A review by alex_ellermann
The Price of Glory: Verdun 1916; Revised Edition by Alistair Horne

3.0

‘The Price of Glory: Verdun 1916’ is the definitive popular history of Verdun. Verdun, of course, is one of those one-word signifiers. Like Stalingrad or Agincourt, Verdun occupies a place in the imagination so large that it requires no “Battle of” prefix.

Personally, I was always aware of Verdun. However, I never took much interest in it. Verdun ended before the United States got into WWI, and my focus tends to be on American history and subjects that related to that history. Nevertheless, on a family vacation a couple of years ago, I dragged my family to the great Ossuary at Verdun as a side trip after a visit to the Meuse-Argonne U.S. National Cemetery. Standing among the fields of grave markers in the shadow of the Ossuary in the late evening, I was taken with the vastness of the place, the unimaginable loss of human life that occurred there (roughly 700,000 soldiers, mostly French and German with a sprinkling of English), and my relative ignorance of the battle. That’s when I put ‘The Price of Glory’ on my reading list.

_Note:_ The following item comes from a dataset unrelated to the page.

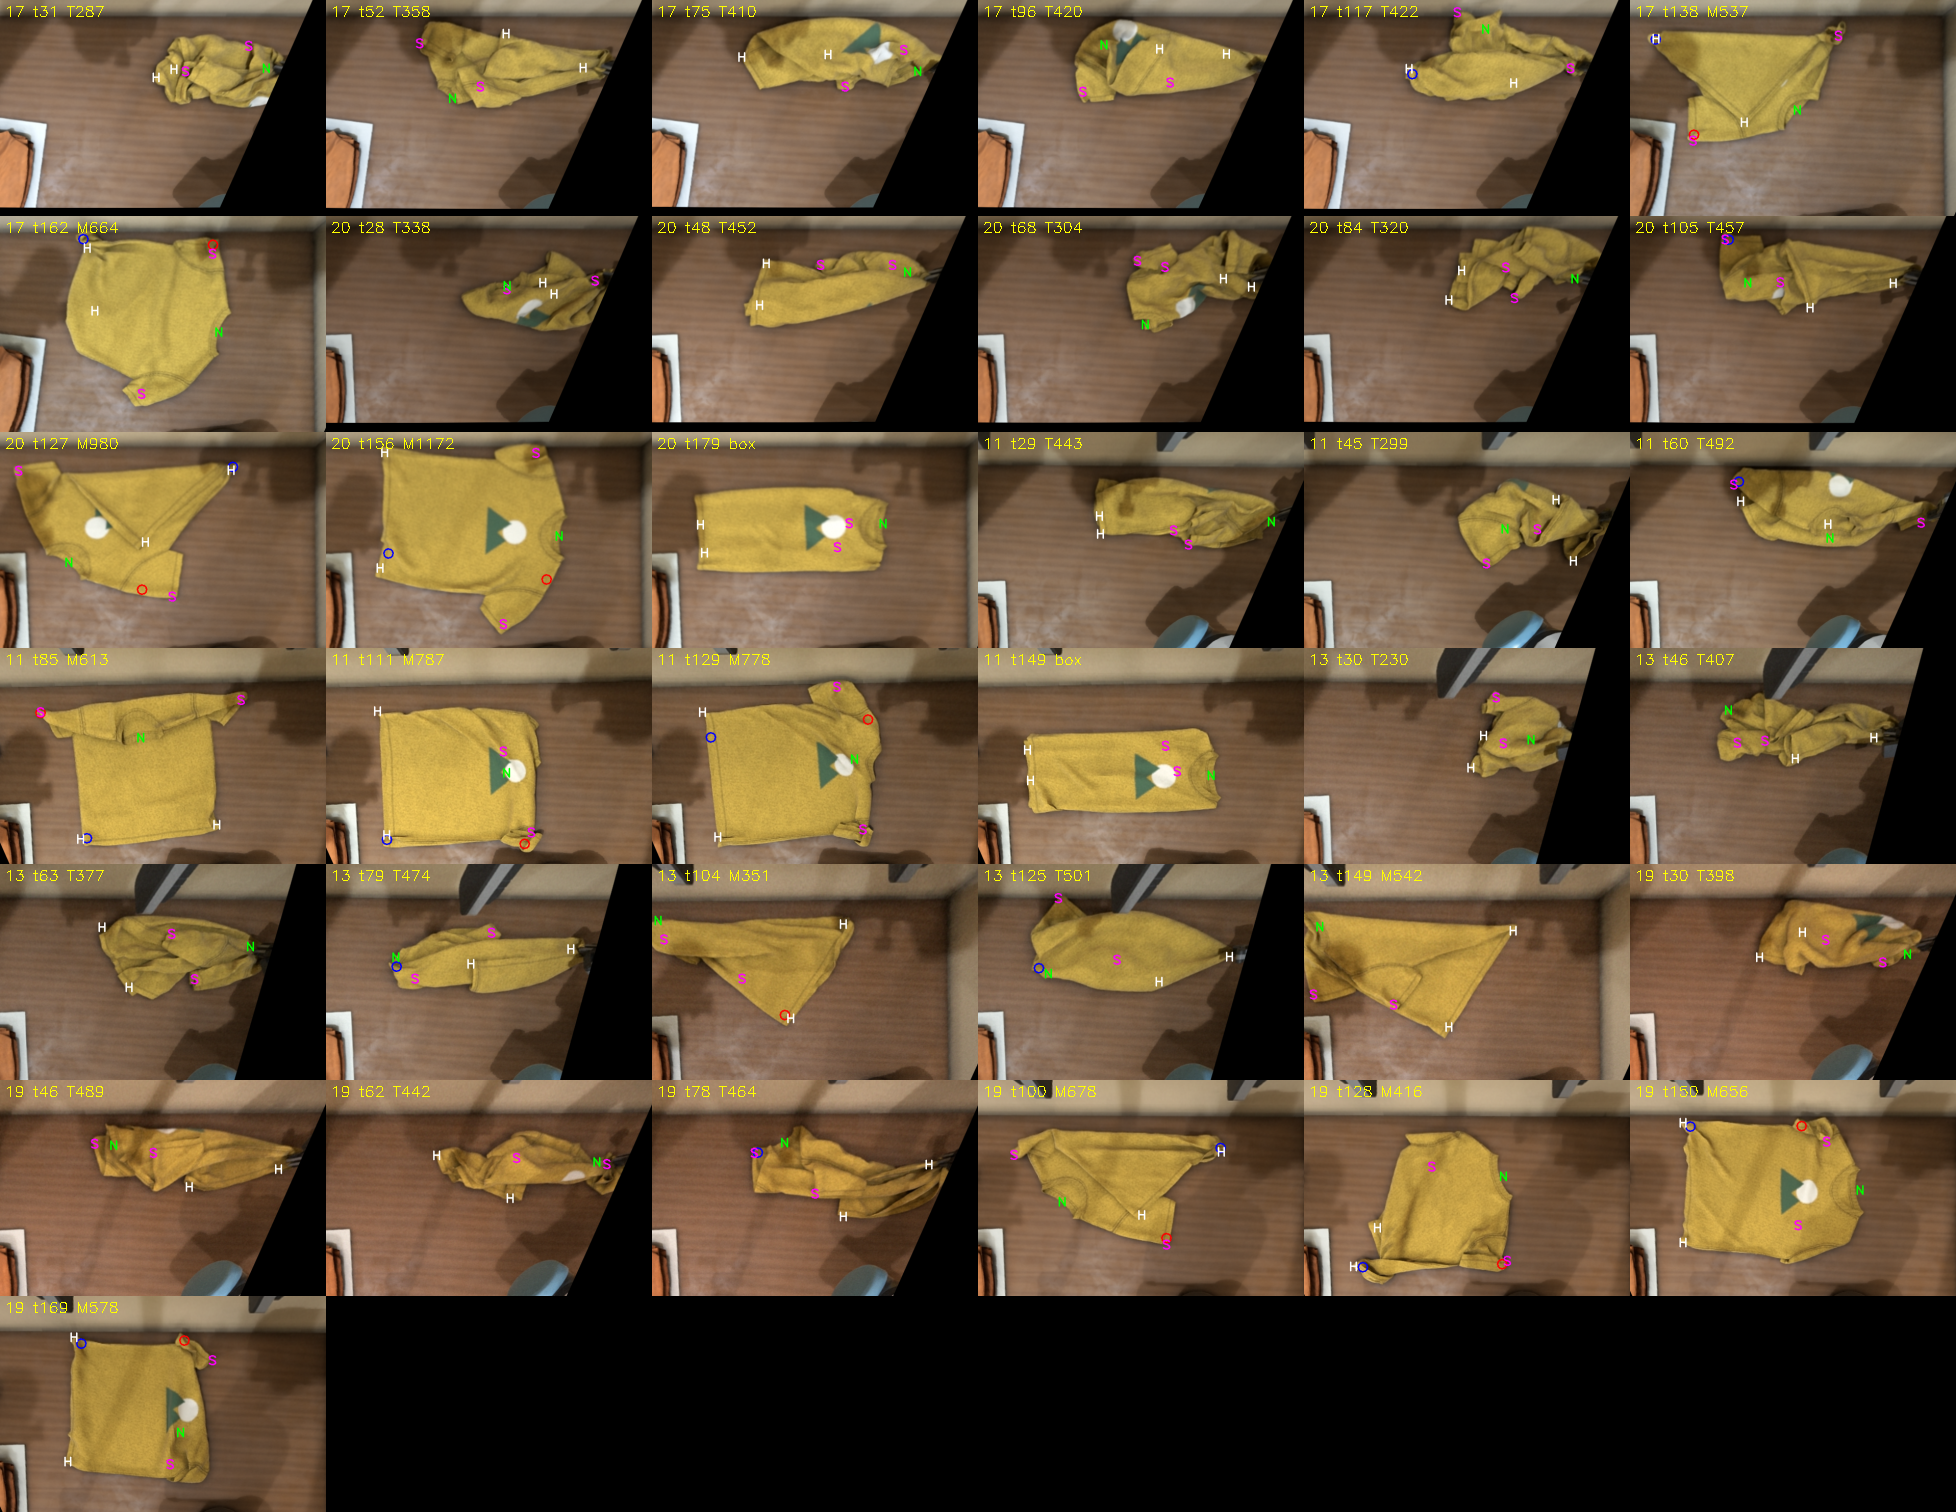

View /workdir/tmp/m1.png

The book itself is something of a grind. With a relative dearth of maps and an assumption of reader familiarity with French language and culture, it requires a fair amount of focus from non-Francophile audiences. Additionally, it reflects the battle itself in that it sometimes devolves into a horror show which, it seems, may never end. Hecatombs of men and animals died in countless horrific ways at Verdun, their uninterred corpses contributing to a ghastly landscape that became the stuff of nightmares. As a reader, it’s hard to plow through those scenes, to let them take up space in the brain. Nevertheless, for those of us who are insatiably curious about our collective history, the investment is worth it.

Because this book can seem daunting, I don’t think I’d recommend it to the reader with a casual interest in WWI. Readers planning a trip to Eastern France, however, may find it worth the investment of time and imagination required to absorb ‘Verdun.’ At least that way, when they drag their families to the Ossuary, they’ll know what they’re looking at and why.